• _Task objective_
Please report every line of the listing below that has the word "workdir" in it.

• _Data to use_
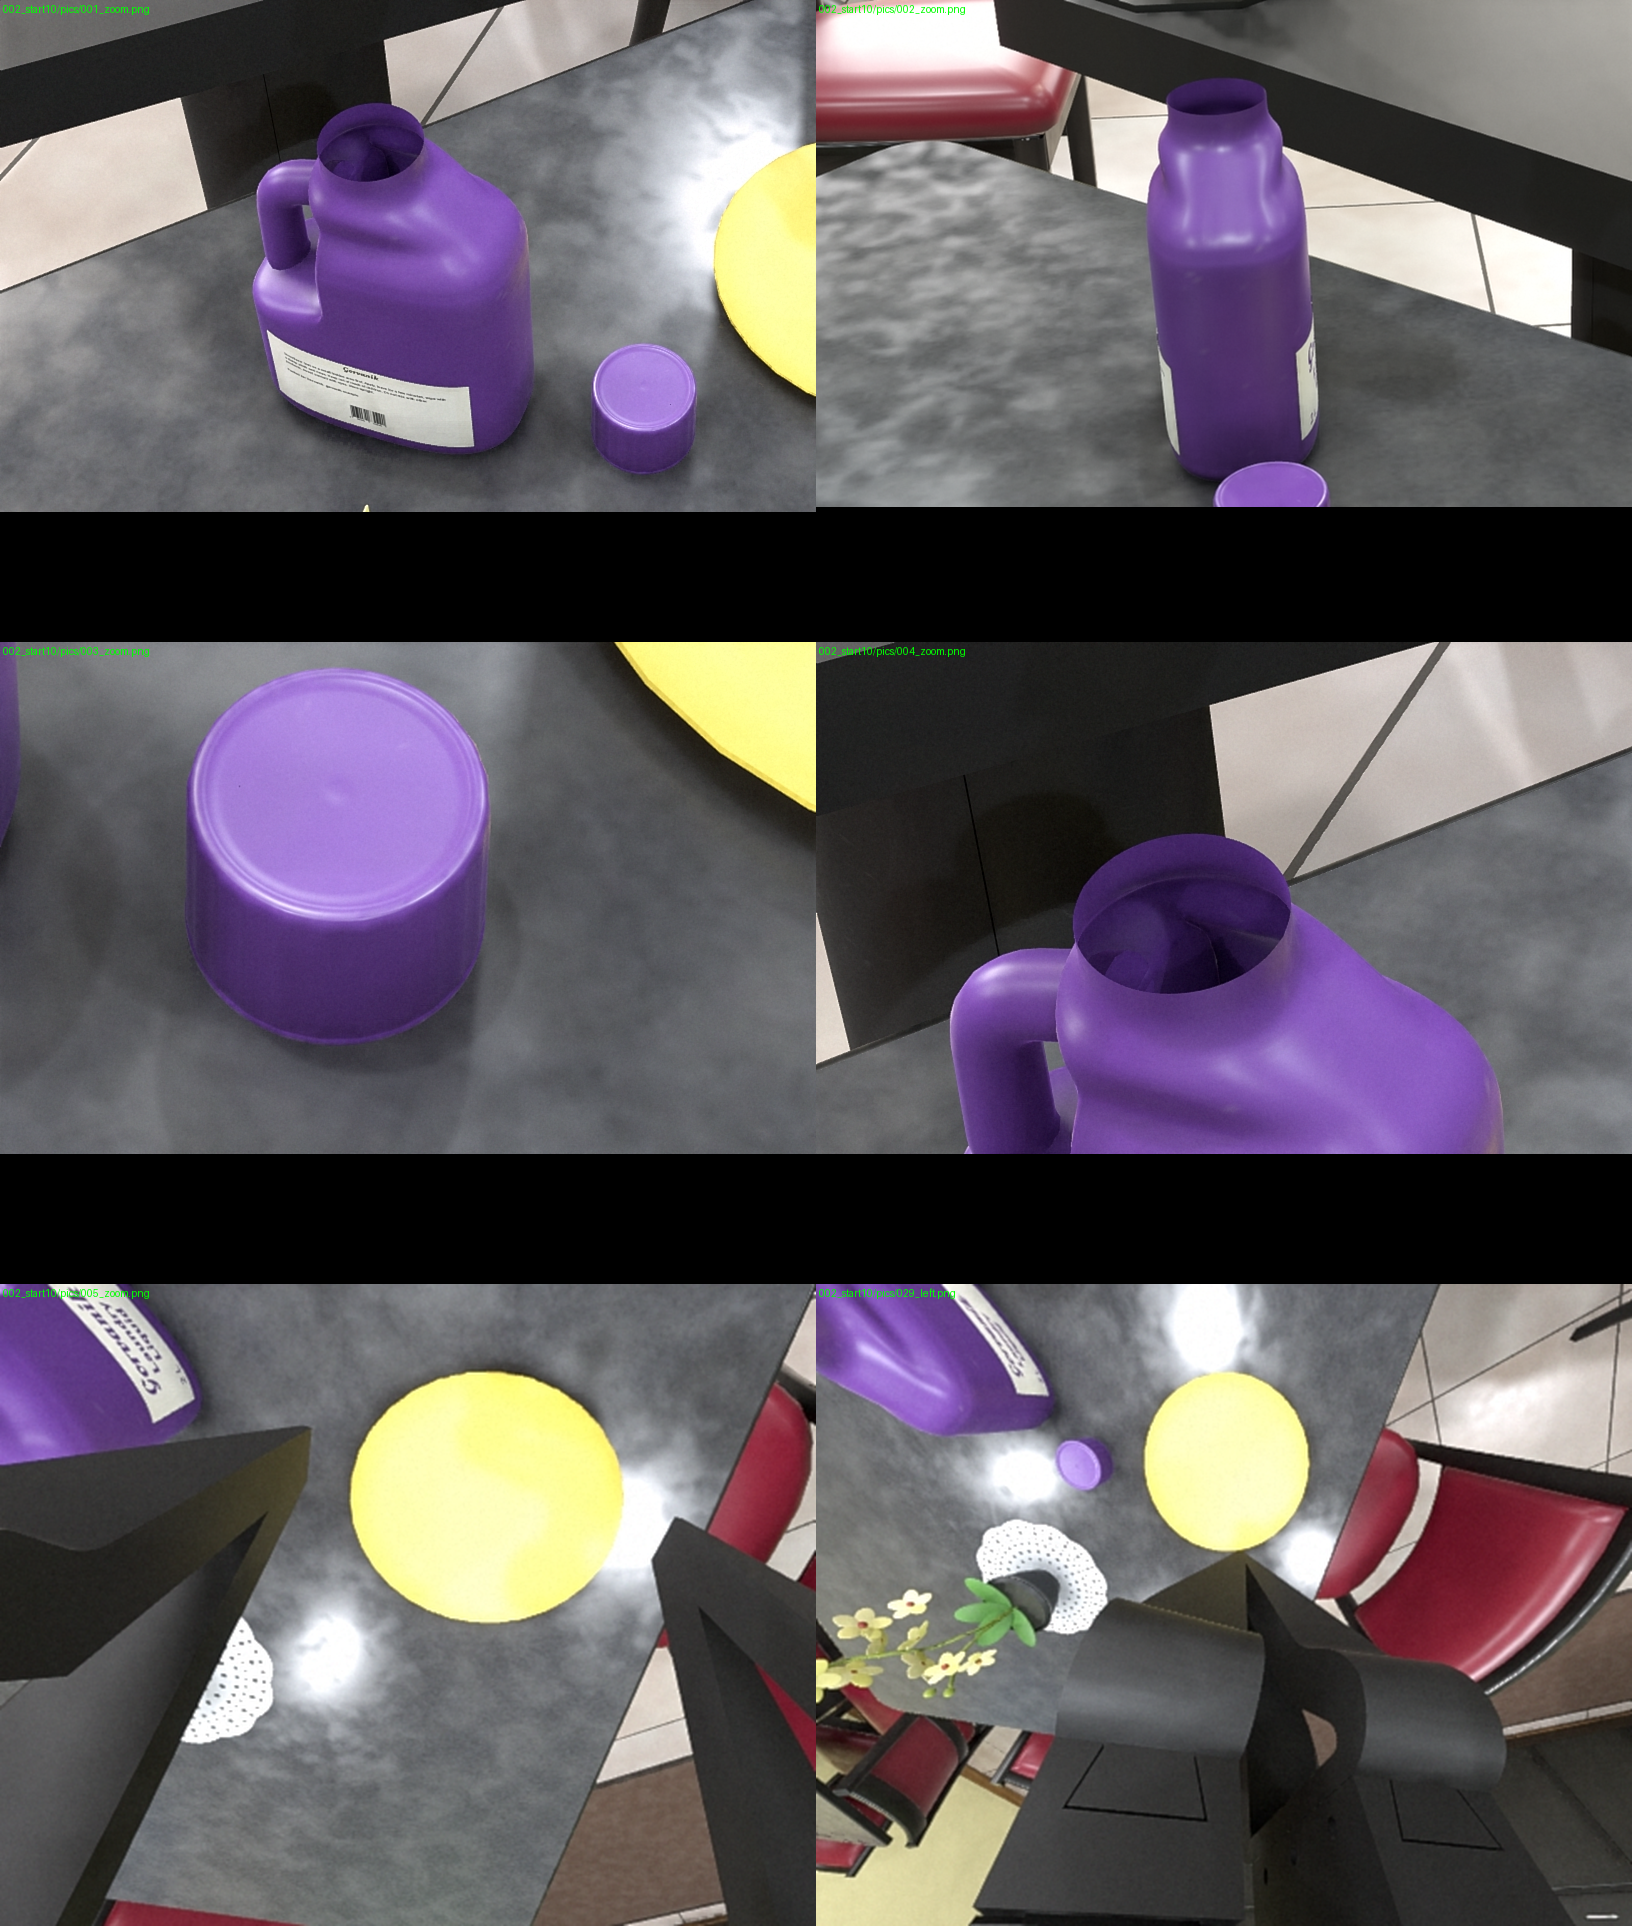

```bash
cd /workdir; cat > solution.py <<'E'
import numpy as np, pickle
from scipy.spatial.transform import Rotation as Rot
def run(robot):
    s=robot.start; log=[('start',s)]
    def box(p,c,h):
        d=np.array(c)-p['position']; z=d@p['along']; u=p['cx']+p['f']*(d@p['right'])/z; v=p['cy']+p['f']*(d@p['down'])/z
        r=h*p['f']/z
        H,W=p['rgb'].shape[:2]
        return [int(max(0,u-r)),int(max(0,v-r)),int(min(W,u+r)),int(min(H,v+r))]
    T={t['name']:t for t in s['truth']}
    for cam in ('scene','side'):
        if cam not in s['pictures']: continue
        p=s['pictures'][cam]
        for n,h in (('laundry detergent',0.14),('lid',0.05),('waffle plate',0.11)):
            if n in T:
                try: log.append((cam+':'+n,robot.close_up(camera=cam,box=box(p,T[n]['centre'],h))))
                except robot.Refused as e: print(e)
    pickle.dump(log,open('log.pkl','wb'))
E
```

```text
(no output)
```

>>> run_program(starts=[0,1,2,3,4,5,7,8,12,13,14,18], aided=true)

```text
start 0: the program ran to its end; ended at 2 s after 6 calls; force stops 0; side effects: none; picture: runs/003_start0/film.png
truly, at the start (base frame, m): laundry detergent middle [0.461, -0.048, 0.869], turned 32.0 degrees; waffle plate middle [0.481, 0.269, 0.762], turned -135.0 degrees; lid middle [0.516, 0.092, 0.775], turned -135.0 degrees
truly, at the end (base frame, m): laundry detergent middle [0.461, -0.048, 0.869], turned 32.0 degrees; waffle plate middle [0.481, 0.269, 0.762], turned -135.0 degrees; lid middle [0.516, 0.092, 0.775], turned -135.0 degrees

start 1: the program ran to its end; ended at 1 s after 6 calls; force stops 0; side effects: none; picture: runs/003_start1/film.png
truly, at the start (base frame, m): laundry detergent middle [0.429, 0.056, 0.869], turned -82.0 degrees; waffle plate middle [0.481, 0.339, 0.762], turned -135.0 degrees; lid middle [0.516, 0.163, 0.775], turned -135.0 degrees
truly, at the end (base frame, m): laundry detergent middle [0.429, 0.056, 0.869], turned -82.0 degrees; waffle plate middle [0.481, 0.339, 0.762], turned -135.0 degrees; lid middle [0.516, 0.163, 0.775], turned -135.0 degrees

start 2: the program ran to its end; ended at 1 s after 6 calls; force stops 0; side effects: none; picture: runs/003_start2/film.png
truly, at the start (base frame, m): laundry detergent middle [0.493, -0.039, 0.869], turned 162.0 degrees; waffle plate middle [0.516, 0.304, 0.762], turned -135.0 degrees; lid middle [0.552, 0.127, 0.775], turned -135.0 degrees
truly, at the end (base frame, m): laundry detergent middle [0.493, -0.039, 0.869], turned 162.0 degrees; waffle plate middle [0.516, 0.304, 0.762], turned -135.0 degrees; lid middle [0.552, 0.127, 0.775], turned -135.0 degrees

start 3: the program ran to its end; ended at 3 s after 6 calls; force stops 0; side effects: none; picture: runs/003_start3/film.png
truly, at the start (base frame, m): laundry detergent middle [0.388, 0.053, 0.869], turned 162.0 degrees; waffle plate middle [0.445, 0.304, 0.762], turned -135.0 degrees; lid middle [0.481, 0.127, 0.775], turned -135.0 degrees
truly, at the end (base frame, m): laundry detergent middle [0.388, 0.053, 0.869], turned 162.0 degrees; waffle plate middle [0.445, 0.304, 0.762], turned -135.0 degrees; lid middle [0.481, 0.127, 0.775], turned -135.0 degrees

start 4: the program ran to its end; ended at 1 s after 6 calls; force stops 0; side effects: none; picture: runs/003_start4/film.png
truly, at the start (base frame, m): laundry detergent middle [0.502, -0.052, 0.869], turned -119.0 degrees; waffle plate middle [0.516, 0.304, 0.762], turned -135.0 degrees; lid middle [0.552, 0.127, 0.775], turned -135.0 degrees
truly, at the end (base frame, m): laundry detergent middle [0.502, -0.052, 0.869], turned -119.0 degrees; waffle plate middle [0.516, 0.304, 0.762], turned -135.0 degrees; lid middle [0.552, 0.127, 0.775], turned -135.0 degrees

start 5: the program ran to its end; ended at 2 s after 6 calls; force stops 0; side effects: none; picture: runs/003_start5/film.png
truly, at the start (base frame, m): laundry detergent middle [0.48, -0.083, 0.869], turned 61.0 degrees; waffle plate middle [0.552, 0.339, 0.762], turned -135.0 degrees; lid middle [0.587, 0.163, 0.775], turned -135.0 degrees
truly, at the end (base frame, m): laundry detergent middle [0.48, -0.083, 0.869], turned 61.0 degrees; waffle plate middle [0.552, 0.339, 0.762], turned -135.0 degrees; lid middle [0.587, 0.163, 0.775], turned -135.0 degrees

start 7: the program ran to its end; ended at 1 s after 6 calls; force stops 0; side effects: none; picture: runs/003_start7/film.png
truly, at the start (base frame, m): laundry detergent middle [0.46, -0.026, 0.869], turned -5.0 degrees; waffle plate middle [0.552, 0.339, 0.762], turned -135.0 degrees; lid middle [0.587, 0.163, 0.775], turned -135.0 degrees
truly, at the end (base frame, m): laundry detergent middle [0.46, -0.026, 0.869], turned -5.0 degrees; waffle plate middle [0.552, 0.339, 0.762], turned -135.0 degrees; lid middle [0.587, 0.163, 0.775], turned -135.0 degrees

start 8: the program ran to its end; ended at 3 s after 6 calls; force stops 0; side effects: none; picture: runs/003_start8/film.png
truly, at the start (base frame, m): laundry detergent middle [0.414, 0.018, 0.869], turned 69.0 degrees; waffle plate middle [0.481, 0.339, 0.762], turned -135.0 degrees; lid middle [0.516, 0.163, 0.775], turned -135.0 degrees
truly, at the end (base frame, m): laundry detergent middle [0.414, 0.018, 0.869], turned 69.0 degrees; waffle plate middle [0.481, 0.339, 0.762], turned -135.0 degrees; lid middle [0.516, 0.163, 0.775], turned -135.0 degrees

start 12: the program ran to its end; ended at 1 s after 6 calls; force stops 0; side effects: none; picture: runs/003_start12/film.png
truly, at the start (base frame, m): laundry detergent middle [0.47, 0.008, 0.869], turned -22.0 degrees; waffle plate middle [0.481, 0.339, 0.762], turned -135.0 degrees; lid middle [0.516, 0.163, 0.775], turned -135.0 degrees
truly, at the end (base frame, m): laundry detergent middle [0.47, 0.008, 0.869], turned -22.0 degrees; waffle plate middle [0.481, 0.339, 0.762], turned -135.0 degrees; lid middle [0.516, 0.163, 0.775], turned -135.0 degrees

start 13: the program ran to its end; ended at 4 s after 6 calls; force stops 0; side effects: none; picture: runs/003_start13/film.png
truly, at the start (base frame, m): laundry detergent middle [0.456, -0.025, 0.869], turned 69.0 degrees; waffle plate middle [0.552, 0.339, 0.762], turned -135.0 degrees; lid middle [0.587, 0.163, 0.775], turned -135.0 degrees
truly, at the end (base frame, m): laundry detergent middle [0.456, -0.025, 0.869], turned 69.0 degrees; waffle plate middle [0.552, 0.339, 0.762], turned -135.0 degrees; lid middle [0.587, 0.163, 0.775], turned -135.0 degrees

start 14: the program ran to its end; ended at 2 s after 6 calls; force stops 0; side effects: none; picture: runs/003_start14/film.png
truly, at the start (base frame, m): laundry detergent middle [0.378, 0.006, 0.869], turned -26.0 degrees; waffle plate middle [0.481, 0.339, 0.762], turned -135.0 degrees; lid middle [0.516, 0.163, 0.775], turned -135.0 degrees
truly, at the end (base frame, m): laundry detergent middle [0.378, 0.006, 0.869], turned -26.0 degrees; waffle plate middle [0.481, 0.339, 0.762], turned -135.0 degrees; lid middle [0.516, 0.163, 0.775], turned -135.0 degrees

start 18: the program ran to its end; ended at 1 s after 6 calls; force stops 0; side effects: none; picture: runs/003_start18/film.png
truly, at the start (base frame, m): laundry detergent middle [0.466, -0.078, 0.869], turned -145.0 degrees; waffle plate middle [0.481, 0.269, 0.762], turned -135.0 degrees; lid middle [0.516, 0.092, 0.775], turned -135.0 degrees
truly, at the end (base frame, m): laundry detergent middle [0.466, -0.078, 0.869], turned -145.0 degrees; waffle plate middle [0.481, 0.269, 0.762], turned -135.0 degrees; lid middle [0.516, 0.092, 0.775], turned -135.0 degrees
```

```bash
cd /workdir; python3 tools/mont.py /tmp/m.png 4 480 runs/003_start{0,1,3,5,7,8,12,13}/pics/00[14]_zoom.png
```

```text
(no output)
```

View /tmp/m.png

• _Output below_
cd /workdir; cat > solution.py <<'E'
cd /workdir; python3 tools/mont.py /tmp/m.png 4 480 runs/003_start{0,1,3,5,7,8,12,13}/pics/00[14]_zoom.png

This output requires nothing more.